In fact, she went into a coma and remained there for two months while she was visited by her colleagues and commanders, some of whom took it upon themselves to award her the decoration she had earned: the Order of the Great Patriotic War of the First Degree; then she would be given two more, that of Heroine of the Soviet Union and the Order of Lenin, but already posthumously because she died in Smolensko on March 15, 1944, while being transferred to Moscow. There she lies in a place called, quite properly, Memory of Heroes.

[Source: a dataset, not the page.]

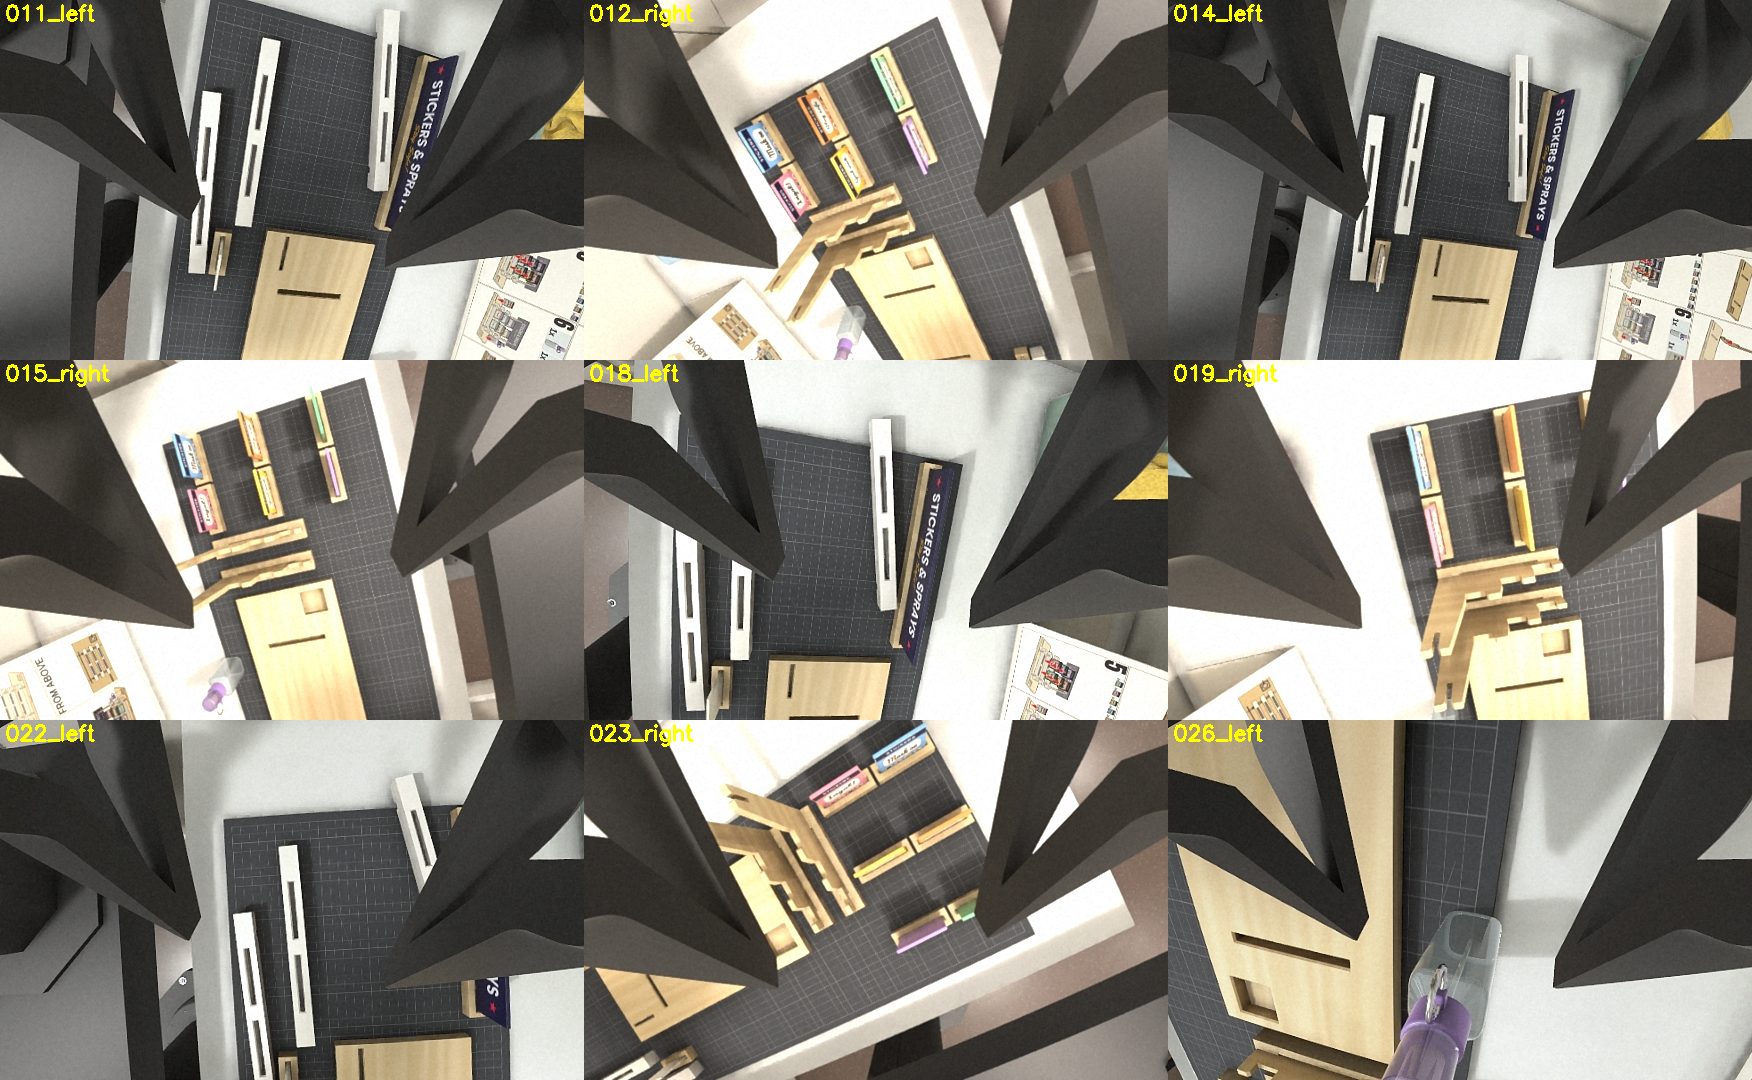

What happened to the Fighting Girlfriend, meanwhile? Well, its name was already frequent in Soviet tanks, but since then it has been passing, as a legacy, from one tank to another as they were destroyed; it is known that the fourth one reached the Prussian city of Könisberg, today’s Russian Kaliningrad. Moreover, at the end of the war the Guard Tank Regiment adopted the tradition of always calling some of its units by that name. A nice tribute.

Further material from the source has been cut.